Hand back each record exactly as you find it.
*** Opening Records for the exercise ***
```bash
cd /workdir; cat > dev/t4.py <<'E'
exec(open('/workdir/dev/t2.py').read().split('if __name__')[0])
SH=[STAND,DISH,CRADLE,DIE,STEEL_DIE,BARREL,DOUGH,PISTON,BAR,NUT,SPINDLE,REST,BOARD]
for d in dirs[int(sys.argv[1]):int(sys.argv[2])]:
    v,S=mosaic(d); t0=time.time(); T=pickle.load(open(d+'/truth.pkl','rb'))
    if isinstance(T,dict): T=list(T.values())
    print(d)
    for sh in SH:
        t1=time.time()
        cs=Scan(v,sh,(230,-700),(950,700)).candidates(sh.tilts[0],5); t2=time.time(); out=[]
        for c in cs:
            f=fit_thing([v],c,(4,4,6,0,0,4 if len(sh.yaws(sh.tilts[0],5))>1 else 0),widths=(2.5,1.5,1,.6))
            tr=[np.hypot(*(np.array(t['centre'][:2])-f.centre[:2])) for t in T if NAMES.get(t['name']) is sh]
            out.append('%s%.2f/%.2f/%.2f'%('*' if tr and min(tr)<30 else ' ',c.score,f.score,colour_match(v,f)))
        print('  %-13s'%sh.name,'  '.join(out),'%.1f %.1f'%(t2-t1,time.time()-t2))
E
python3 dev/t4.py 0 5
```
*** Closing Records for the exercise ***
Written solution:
```bash
cd /workdir; cat > dev/t4.py <<'E'
exec(open('/workdir/dev/t2.py').read().split('if __name__')[0])
SH=[STAND,DISH,CRADLE,DIE,STEEL_DIE,BARREL,DOUGH,PISTON,BAR,NUT,SPINDLE,REST,BOARD]
for d in dirs[int(sys.argv[1]):int(sys.argv[2])]:
    v,S=mosaic(d); t0=time.time(); T=pickle.load(open(d+'/truth.pkl','rb'))
    if isinstance(T,dict): T=list(T.values())
    print(d)
    for sh in SH:
        t1=time.time()
        cs=Scan(v,sh,(230,-700),(950,700)).candidates(sh.tilts[0],5); t2=time.time(); out=[]
        for c in cs:
            f=fit_thing([v],c,(4,4,6,0,0,4 if len(sh.yaws(sh.tilts[0],5))>1 else 0),widths=(2.5,1.5,1,.6))
            tr=[np.hypot(*(np.array(t['centre'][:2])-f.centre[:2])) for t in T if NAMES.get(t['name']) is sh]
            out.append('%s%.2f/%.2f/%.2f'%('*' if tr and min(tr)<30 else ' ',c.score,f.score,colour_match(v,f)))
        print('  %-13s'%sh.name,'  '.join(out),'%.1f %.1f'%(t2-t1,time.time()-t2))
E
python3 dev/t4.py 0 5
```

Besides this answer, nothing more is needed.